Buckwheat and Mushroom Cabbage Rolls

Making cabbage rolls is not hard, it just takes a bit of time. For a successful cabbage rolls day, plan ahead, prep your ingredients, then just add family and friends and have fun with it. Invite the kids, make some memories to keep for years. Break it up with some music and drinks and you got yourself a party.

Boil and prep the cabbage ahead of time. Here I’m trimming off the stems to allow for the leaf to fold easier.

Buckwheat and Mushroom Cabbage Rolls

Once the filling is done, you are ready to roll.

Traditional cabbage rolls are made with a mixture of beef and pork and rice [my recipe here] but today I’m making a different, vegetarian version made with buckwheat and mushroom filling. Gołąbki z kaszą i z grzybami [goh-wow-bkee z kah-show ee z gshyh-gah-mee] are just as delicious as the meat ones and can be served on their own (with a piece of bread) or for a full meal with boiled potatoes. Best, if served with a mushroom or a tomato sauceIn my home growing up, mom would make the tomato sauce most of the time, unless wild mushrooms were in season. Tomato sauce, with its acidity will provide a bit of variety to the overall dish, mushroom will take the earthiness and deep flavor of buckwheat further. Both worth trying. 

Polish Buckwheat & Mushroom Cabbage Rolls {Gołąbki z Kaszą Gryczaną i Grzybami}

  • Yields: 14-15 rolls
  • Prep Time: 60-90 minutes
  • Cook Time: 45 minutes

Ingredients

  • 1 large savoy cabbage
  • FILLING:
  • 1 ½ c / 250 g of uncooked buckwheat
  • 1 ½ c of diced onion (½ a large onion)
  • 10 oz / 280 g of button mushrooms
  • 2 tbsp / 30 g of butter
  • 2 tsp of freshly ground pepper
  • 2 tbsp of fresh thyme
  • 1 tsp of salt
  • 1 tsp of granulated onion
  • 1 garlic clove or 1 tsp of garlic powder
  • 1 egg

Instructions

  1. To prepare cabbage, insert a small knife around the core to remove. Some leaves may be loose.

  2. Place the head in a large pot, with water to cover about 75% of the head, core down. Heat covered until water starts boiling. Carefully observe outer leaves and, with tongs, remove one by one when they become softened and pliable to the point that they don't break when lightly folded. You want a bit of crunch left in the leaf.

  3. Keep unfolding cabbage leaves and removing them when they get soft, all the way to the core. Set aside until cool enough to handle.

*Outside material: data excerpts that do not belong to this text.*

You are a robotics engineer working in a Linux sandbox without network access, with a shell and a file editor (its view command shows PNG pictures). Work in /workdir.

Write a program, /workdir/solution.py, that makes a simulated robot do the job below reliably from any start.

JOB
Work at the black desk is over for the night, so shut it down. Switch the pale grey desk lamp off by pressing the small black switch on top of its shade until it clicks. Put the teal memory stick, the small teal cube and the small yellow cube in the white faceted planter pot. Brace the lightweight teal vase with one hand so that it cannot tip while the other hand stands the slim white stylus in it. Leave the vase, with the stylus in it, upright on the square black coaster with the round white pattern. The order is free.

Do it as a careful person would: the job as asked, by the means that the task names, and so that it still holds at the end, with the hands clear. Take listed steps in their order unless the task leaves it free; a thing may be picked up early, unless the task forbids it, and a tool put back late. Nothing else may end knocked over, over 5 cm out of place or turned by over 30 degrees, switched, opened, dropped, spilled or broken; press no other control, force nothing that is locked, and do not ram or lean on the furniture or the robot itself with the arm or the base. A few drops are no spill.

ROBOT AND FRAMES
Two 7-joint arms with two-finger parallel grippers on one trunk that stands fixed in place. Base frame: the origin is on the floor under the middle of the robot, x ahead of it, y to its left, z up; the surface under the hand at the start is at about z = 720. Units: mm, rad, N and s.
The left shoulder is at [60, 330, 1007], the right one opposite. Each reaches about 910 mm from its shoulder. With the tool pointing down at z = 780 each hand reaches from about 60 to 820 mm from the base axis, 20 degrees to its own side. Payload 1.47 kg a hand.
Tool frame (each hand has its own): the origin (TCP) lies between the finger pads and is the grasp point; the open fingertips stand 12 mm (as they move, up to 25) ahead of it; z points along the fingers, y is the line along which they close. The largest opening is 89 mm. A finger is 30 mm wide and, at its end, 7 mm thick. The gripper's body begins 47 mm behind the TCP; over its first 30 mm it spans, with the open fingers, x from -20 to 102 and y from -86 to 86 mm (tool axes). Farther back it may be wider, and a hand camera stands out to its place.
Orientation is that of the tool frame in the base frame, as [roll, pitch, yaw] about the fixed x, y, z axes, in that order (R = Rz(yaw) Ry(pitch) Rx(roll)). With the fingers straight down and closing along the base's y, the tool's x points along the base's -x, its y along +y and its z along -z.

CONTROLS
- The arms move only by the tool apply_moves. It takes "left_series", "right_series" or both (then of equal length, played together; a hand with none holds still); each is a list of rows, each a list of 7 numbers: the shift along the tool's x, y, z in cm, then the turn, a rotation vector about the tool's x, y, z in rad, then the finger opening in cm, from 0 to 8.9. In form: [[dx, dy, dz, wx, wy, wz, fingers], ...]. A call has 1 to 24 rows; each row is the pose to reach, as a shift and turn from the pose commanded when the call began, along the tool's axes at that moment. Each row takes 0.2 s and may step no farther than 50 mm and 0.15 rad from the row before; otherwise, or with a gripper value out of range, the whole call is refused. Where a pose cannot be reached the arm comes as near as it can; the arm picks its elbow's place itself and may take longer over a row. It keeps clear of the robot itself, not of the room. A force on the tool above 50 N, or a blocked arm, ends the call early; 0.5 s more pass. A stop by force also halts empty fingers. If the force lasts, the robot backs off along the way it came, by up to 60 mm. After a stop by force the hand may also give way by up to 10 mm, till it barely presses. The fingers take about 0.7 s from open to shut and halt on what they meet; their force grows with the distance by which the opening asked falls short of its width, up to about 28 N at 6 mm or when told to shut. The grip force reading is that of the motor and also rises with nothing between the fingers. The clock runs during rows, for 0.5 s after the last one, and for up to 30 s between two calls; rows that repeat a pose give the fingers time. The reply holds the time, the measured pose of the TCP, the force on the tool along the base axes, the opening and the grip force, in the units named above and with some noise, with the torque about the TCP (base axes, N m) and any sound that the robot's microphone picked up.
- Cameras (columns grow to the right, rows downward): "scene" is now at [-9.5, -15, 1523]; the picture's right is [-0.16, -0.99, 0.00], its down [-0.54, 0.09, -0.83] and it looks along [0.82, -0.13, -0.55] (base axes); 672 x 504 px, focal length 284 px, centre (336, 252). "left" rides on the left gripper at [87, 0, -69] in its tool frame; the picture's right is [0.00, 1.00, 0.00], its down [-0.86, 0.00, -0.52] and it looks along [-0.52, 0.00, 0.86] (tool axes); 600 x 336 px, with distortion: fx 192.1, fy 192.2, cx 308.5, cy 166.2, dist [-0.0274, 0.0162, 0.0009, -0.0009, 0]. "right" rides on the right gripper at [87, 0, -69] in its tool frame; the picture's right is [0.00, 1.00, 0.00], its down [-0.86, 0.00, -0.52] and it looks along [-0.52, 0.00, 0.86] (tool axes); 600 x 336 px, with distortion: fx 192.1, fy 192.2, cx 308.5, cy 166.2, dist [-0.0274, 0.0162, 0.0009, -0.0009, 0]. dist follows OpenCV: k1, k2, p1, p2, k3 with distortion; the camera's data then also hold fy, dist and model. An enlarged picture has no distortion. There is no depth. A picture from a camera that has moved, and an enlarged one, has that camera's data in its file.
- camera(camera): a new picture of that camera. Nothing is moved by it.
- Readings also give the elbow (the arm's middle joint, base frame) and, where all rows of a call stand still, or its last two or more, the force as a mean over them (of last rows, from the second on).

  4. To make the filling, cook buckwheat following instructions on the package with a teaspoon of salt. Once cooked, drain and place in a mixing bowl.

  5. Dice onion, wash and slice mushrooms. In a medium sauté pan, heat butter, add onion and mushrooms and a pinch of salt. Sauté until golden brown around the edges. Add to buckwheat. Season with pepper, thyme, salt, granulated onion, and garlic. Taste, add a bit more salt to taste.

  6. Add a whole egg. Mix well.

  7. Once cabbage has cooled off, with a sharp knife, remove/shave off veins of each leaf (see picture).

  8. When ready to bake, preheat oven to 350°F / 180°C. I'm using an oblong 12 x 8 inch / 30 x 23 cm baking dish, but a square 9 x 9 inch / 22 x 22 cm will work also.

  9. To make rolls, place as much of the filling as you think you can fit onto a cabbage leaf (it will depend on the size; for a larger one it will be about ½ cup) and fold up from the stem end of the leaf up. Fold the sides in and keep rolling until you cover all of the filling. Place in the baking dish seam down.

  10. Once your dish is filled with rolls, cover them with the remaining leaves too small to make rolls. You want the whole surface of the cabbage rolls covered. If you don't have enough leaves to cover all rolls, use tin foil when baking.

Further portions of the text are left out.